I would sit in therapy, when things were starting to go wrong with my ex (later my pimp), in silence. An hour would pass by and I’d be still as a statue. It wasn’t stubbornness on my part. It was simply that I couldn’t put words to what was happening to me. My head was a tangled mess of unidentified, partially formed emotions and disjointed fact that rendered vocabulary useless. The images and sounds of the increasing violence in my life replayed in my head and body, knotting and weaving together into a great unfathomable web with me trapped in the centre. My body, so overloaded, froze, like a rabbit caught in the headlights.
I continued to go to counselling though. I took comfort in the presence of this man. He was caring, he never shouted at me, and he was very, very patient. I wasn’t used to the gentleness and I needed it. So I’d sit for an hour with the stuffed bear he kept on the sofa held on my lap, mute but at least physically safe. It was my time, my hour, with somebody concerned with me. It contrasted sharply with my life outside of counselling, in which my partner's moods and fancies dictated everything from what I wore to what I ate to whether I got knocked about or 'made love to' (I use the term loosely - there was never any choice). In a world in which there were no rules to play by to stay safe and no consistency except insofar as my isolation and confusion increased, an hour with someone who gave a shit, who worked within boundaries, was a Godsend.
In early recovery I sat in therapy, a different town, a different therapist, and I found myself again too often in silence. I knew I needed to talk but found myself mute. Everything was still jumbled, everything still confused. Sobriety prevented the added confusion of daily blackouts but my past remained fragmented – images, sounds, smells, body memories – lacking in chronology and largely unspeakable. I still lacked the language. I didn’t know how I felt or what I thought and was trying to get my head around, to make sense of, what the hell had gone on. Fear and shame did little to aid my ability to articulate years of violence and degradation.

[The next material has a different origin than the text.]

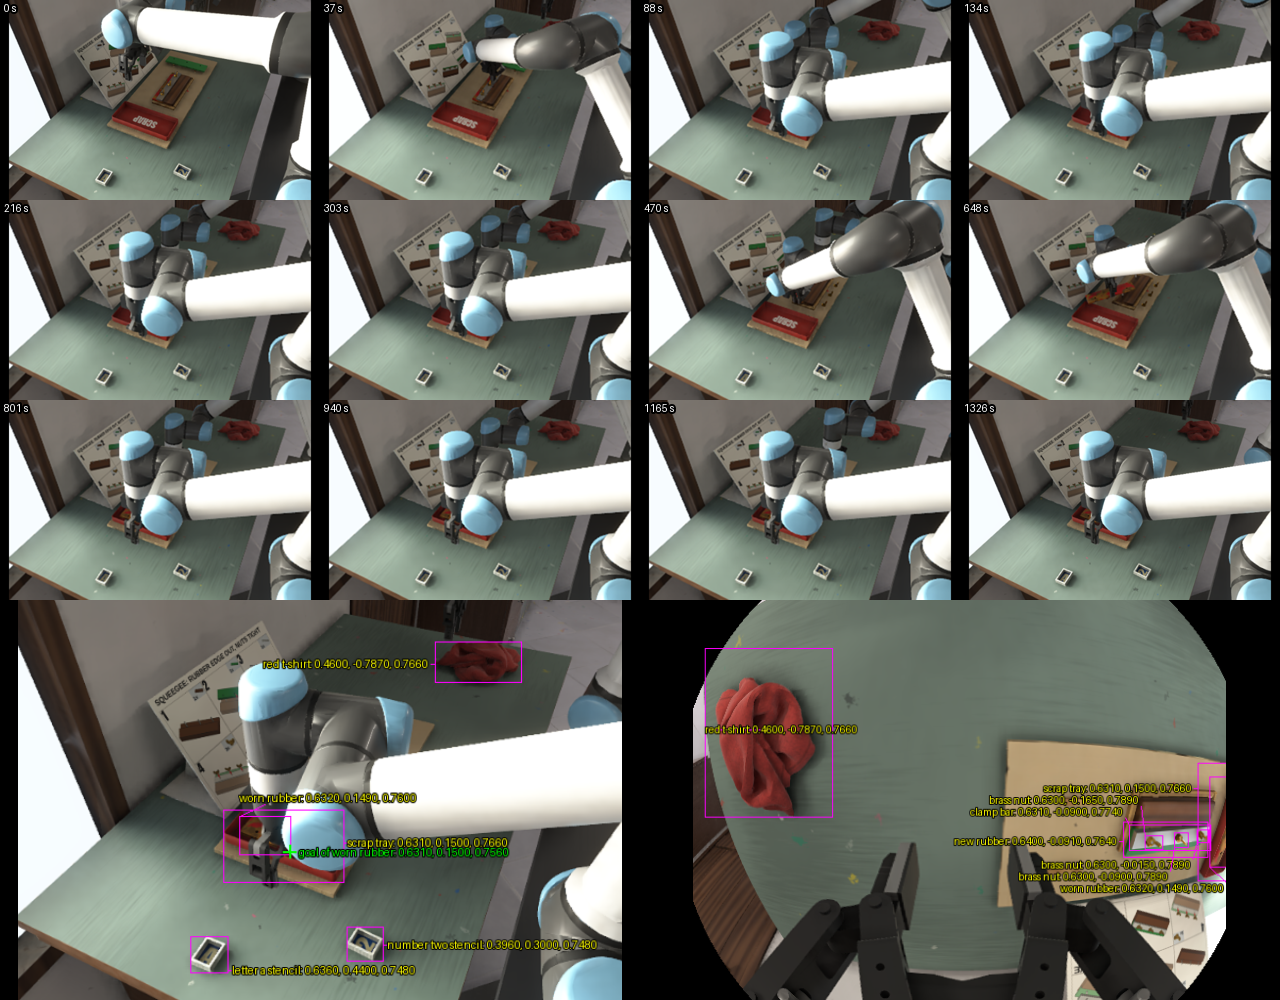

When something awful and traumatic happens, you go through phases: shock, numbness, sadness, anger, relief… When trauma occurs everyday, when you are subjected to daily violence, to daily taunts and threats, to being sold to man after man, reduced to scavenging for food, to crawling through, you don’t have the chance to process. There is no safety in which to process, in which to heal. To soften is to weaken, to acknowledge the pain is too much: it’s simply a case of survival, day by day, hour by hour, sometimes minute by minute. Alert to where the next danger is coming from, or else out on the other side of fear – detached, mind wandering nowhere in particular. You find yourself doing little things unconsciously – repeating mantras as a distraction, picking out the third letter of every word when he’s shouting in your face because you don’t want to hear what he’s saying: the words becoming simply a string of letters, something you observe. You try not to let things touch you – you don’t want things to touch you. You wouldn’t survive if you felt everything they said and did to you. The mind splits, to protect you, the mind detaches, the body takes the brunt of their actions. You exist in a nightmare because you have to, and this nightmare is your life.
Now I sit in therapy, some years later, and still I find myself tonight sitting in silence. My mouth simply won't open: something triggers me and it locks shut. Not safe here! Let nothing in and nothing out. So many things affect my ability to talk! Years of abuse, of having unpleasant things forced into my mouth. And my ability to trust, fragile at the best of times, evaporates as I find my past re-playing, head full, body hurting. Old threats about what would happen if I ever told anyone (and they’ll never believe a fuck up like you, anyway), resurface. I find myself still grasping for language to try to convey stuff that goes beyond words. What is it like to be raped and beaten and threatened on a daily basis? You use words like ‘fear’ and ‘pain’ and ‘horrific’ but they seem inadequate, fall woefully short. Language is all I have at my disposal to convey in therapy what was done to me, what it was like to be me, is still like to be me re-experiencing all this stuff through PTSD. Sometimes even an approximation feels futile. The old powerlessness courses through me and I sit, trapped and alone, my past my present.
Things are changing, though, even if it feels to me frustratingly at times like they’re not. I’m not always silent in therapy – these days it’s the exception rather than the rule. We both acknowledge the inadequacy of language in talking about this stuff, and acknowledging that makes talking possible. It's a tentative process - it's just finding a way. If one thing doesn't work maybe another will. And in recovery, I have time. If I can’t talk today, I may be able to talk tomorrow. 90% of communication may be non verbal, but when that 10% has been out of my reach for so long, much as I struggle with words and with opening my mouth to say them, I appreciate them all the more. Inadequate as they may be at times, there is a power in words.